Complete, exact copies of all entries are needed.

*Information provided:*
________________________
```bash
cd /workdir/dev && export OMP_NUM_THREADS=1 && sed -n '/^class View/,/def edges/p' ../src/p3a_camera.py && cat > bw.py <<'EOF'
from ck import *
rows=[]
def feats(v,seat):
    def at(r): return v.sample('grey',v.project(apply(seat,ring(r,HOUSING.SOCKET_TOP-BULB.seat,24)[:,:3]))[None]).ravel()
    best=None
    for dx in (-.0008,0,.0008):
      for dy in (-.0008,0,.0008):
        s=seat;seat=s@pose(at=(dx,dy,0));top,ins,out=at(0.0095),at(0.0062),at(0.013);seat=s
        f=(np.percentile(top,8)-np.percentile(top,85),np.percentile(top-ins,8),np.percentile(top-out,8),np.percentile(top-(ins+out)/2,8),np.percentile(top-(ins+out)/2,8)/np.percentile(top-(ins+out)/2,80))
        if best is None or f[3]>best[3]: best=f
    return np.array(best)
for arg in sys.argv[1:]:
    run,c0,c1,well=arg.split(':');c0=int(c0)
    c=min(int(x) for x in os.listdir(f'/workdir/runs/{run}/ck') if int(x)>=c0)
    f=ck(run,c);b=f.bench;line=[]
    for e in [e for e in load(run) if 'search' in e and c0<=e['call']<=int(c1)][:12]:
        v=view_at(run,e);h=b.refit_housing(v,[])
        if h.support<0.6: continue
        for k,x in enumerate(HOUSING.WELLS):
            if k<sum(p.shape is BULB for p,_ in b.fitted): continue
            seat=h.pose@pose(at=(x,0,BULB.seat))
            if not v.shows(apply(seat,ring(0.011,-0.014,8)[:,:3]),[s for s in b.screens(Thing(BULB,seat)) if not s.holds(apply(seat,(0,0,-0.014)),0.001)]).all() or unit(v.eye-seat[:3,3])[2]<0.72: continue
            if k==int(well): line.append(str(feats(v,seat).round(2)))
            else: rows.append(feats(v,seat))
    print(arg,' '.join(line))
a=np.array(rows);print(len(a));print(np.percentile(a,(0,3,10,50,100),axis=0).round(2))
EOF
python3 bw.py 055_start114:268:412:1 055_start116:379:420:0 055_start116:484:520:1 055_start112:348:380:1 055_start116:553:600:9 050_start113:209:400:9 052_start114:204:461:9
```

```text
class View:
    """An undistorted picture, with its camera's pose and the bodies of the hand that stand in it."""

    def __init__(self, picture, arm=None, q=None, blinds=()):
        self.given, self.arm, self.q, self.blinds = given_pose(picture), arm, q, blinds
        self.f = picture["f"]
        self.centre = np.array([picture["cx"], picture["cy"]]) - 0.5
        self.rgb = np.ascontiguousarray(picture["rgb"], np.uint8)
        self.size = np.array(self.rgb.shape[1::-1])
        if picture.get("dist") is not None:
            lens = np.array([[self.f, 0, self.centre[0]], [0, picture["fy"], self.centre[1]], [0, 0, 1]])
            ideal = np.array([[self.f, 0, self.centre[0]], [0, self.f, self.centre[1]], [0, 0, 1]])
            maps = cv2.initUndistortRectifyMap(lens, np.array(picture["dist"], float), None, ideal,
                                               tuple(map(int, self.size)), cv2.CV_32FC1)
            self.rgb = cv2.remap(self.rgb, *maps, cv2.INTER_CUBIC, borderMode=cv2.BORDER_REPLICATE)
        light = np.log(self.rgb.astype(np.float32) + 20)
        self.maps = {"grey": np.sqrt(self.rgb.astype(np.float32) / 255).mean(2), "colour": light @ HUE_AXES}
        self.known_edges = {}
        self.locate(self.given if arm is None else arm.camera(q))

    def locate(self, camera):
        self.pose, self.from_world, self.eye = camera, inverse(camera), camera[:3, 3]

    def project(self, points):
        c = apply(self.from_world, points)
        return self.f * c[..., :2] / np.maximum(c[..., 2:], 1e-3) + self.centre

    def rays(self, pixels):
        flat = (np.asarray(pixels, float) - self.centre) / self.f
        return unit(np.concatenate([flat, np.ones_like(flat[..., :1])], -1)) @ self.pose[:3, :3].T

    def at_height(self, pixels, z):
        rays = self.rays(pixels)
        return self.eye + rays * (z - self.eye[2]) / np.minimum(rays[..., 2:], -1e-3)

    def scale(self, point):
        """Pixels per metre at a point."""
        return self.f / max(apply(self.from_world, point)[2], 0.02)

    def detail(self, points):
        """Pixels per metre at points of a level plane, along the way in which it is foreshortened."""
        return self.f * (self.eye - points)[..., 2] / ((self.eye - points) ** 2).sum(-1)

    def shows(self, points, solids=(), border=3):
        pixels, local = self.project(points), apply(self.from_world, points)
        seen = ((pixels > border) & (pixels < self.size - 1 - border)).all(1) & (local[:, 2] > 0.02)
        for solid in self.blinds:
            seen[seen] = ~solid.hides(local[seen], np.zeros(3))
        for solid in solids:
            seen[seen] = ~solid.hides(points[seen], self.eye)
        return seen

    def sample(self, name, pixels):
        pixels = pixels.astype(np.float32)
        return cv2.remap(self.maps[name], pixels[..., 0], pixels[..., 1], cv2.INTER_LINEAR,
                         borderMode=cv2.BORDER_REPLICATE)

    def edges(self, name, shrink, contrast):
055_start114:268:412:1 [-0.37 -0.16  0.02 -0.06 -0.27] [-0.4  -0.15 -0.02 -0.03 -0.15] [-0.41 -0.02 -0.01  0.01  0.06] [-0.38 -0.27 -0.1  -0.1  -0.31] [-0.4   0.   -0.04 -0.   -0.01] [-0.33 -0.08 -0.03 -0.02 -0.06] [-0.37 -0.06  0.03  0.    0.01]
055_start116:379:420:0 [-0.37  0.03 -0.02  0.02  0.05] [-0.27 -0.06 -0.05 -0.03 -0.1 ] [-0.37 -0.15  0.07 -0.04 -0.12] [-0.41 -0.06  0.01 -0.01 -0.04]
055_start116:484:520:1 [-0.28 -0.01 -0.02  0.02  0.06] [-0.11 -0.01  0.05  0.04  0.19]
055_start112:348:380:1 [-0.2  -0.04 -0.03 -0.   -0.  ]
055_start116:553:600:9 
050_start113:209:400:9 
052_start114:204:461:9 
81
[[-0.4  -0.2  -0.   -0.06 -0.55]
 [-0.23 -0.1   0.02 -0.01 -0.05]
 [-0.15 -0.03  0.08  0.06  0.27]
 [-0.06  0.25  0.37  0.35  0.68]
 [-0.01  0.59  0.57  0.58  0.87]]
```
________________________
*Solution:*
```bash
cd /workdir/dev && export OMP_NUM_THREADS=1 && sed -n '/^class View/,/def edges/p' ../src/p3a_camera.py && cat > bw.py <<'EOF'
from ck import *
rows=[]
def feats(v,seat):
    def at(r): return v.sample('grey',v.project(apply(seat,ring(r,HOUSING.SOCKET_TOP-BULB.seat,24)[:,:3]))[None]).ravel()
    best=None
    for dx in (-.0008,0,.0008):
      for dy in (-.0008,0,.0008):
        s=seat;seat=s@pose(at=(dx,dy,0));top,ins,out=at(0.0095),at(0.0062),at(0.013);seat=s
        f=(np.percentile(top,8)-np.percentile(top,85),np.percentile(top-ins,8),np.percentile(top-out,8),np.percentile(top-(ins+out)/2,8),np.percentile(top-(ins+out)/2,8)/np.percentile(top-(ins+out)/2,80))
        if best is None or f[3]>best[3]: best=f
    return np.array(best)
for arg in sys.argv[1:]:
    run,c0,c1,well=arg.split(':');c0=int(c0)
    c=min(int(x) for x in os.listdir(f'/workdir/runs/{run}/ck') if int(x)>=c0)
    f=ck(run,c);b=f.bench;line=[]
    for e in [e for e in load(run) if 'search' in e and c0<=e['call']<=int(c1)][:12]:
        v=view_at(run,e);h=b.refit_housing(v,[])
        if h.support<0.6: continue
        for k,x in enumerate(HOUSING.WELLS):
            if k<sum(p.shape is BULB for p,_ in b.fitted): continue
            seat=h.pose@pose(at=(x,0,BULB.seat))
            if not v.shows(apply(seat,ring(0.011,-0.014,8)[:,:3]),[s for s in b.screens(Thing(BULB,seat)) if not s.holds(apply(seat,(0,0,-0.014)),0.001)]).all() or unit(v.eye-seat[:3,3])[2]<0.72: continue
            if k==int(well): line.append(str(feats(v,seat).round(2)))
            else: rows.append(feats(v,seat))
    print(arg,' '.join(line))
a=np.array(rows);print(len(a));print(np.percentile(a,(0,3,10,50,100),axis=0).round(2))
EOF
python3 bw.py 055_start114:268:412:1 055_start116:379:420:0 055_start116:484:520:1 055_start112:348:380:1 055_start116:553:600:9 050_start113:209:400:9 052_start114:204:461:9
```

```text
class View:
    """An undistorted picture, with its camera's pose and the bodies of the hand that stand in it."""

    def __init__(self, picture, arm=None, q=None, blinds=()):
        self.given, self.arm, self.q, self.blinds = given_pose(picture), arm, q, blinds
        self.f = picture["f"]
        self.centre = np.array([picture["cx"], picture["cy"]]) - 0.5
        self.rgb = np.ascontiguousarray(picture["rgb"], np.uint8)
        self.size = np.array(self.rgb.shape[1::-1])
        if picture.get("dist") is not None:
            lens = np.array([[self.f, 0, self.centre[0]], [0, picture["fy"], self.centre[1]], [0, 0, 1]])
            ideal = np.array([[self.f, 0, self.centre[0]], [0, self.f, self.centre[1]], [0, 0, 1]])
            maps = cv2.initUndistortRectifyMap(lens, np.array(picture["dist"], float), None, ideal,
                                               tuple(map(int, self.size)), cv2.CV_32FC1)
            self.rgb = cv2.remap(self.rgb, *maps, cv2.INTER_CUBIC, borderMode=cv2.BORDER_REPLICATE)
        light = np.log(self.rgb.astype(np.float32) + 20)
        self.maps = {"grey": np.sqrt(self.rgb.astype(np.float32) / 255).mean(2), "colour": light @ HUE_AXES}
        self.known_edges = {}
        self.locate(self.given if arm is None else arm.camera(q))

    def locate(self, camera):
        self.pose, self.from_world, self.eye = camera, inverse(camera), camera[:3, 3]

    def project(self, points):
        c = apply(self.from_world, points)
        return self.f * c[..., :2] / np.maximum(c[..., 2:], 1e-3) + self.centre

    def rays(self, pixels):
        flat = (np.asarray(pixels, float) - self.centre) / self.f
        return unit(np.concatenate([flat, np.ones_like(flat[..., :1])], -1)) @ self.pose[:3, :3].T

    def at_height(self, pixels, z):
        rays = self.rays(pixels)
        return self.eye + rays * (z - self.eye[2]) / np.minimum(rays[..., 2:], -1e-3)

    def scale(self, point):
        """Pixels per metre at a point."""
        return self.f / max(apply(self.from_world, point)[2], 0.02)

    def detail(self, points):
        """Pixels per metre at points of a level plane, along the way in which it is foreshortened."""
        return self.f * (self.eye - points)[..., 2] / ((self.eye - points) ** 2).sum(-1)

    def shows(self, points, solids=(), border=3):
        pixels, local = self.project(points), apply(self.from_world, points)
        seen = ((pixels > border) & (pixels < self.size - 1 - border)).all(1) & (local[:, 2] > 0.02)
        for solid in self.blinds:
            seen[seen] = ~solid.hides(local[seen], np.zeros(3))
        for solid in solids:
            seen[seen] = ~solid.hides(points[seen], self.eye)
        return seen

    def sample(self, name, pixels):
        pixels = pixels.astype(np.float32)
        return cv2.remap(self.maps[name], pixels[..., 0], pixels[..., 1], cv2.INTER_LINEAR,
                         borderMode=cv2.BORDER_REPLICATE)

    def edges(self, name, shrink, contrast):
055_start114:268:412:1 [-0.37 -0.16  0.02 -0.06 -0.27] [-0.4  -0.15 -0.02 -0.03 -0.15] [-0.41 -0.02 -0.01  0.01  0.06] [-0.38 -0.27 -0.1  -0.1  -0.31] [-0.4   0.   -0.04 -0.   -0.01] [-0.33 -0.08 -0.03 -0.02 -0.06] [-0.37 -0.06  0.03  0.    0.01]
055_start116:379:420:0 [-0.37  0.03 -0.02  0.02  0.05] [-0.27 -0.06 -0.05 -0.03 -0.1 ] [-0.37 -0.15  0.07 -0.04 -0.12] [-0.41 -0.06  0.01 -0.01 -0.04]
055_start116:484:520:1 [-0.28 -0.01 -0.02  0.02  0.06] [-0.11 -0.01  0.05  0.04  0.19]
055_start112:348:380:1 [-0.2  -0.04 -0.03 -0.   -0.  ]
055_start116:553:600:9 
050_start113:209:400:9 
052_start114:204:461:9 
81
[[-0.4  -0.2  -0.   -0.06 -0.55]
 [-0.23 -0.1   0.02 -0.01 -0.05]
 [-0.15 -0.03  0.08  0.06  0.27]
 [-0.06  0.25  0.37  0.35  0.68]
 [-0.01  0.59  0.57  0.58  0.87]]
```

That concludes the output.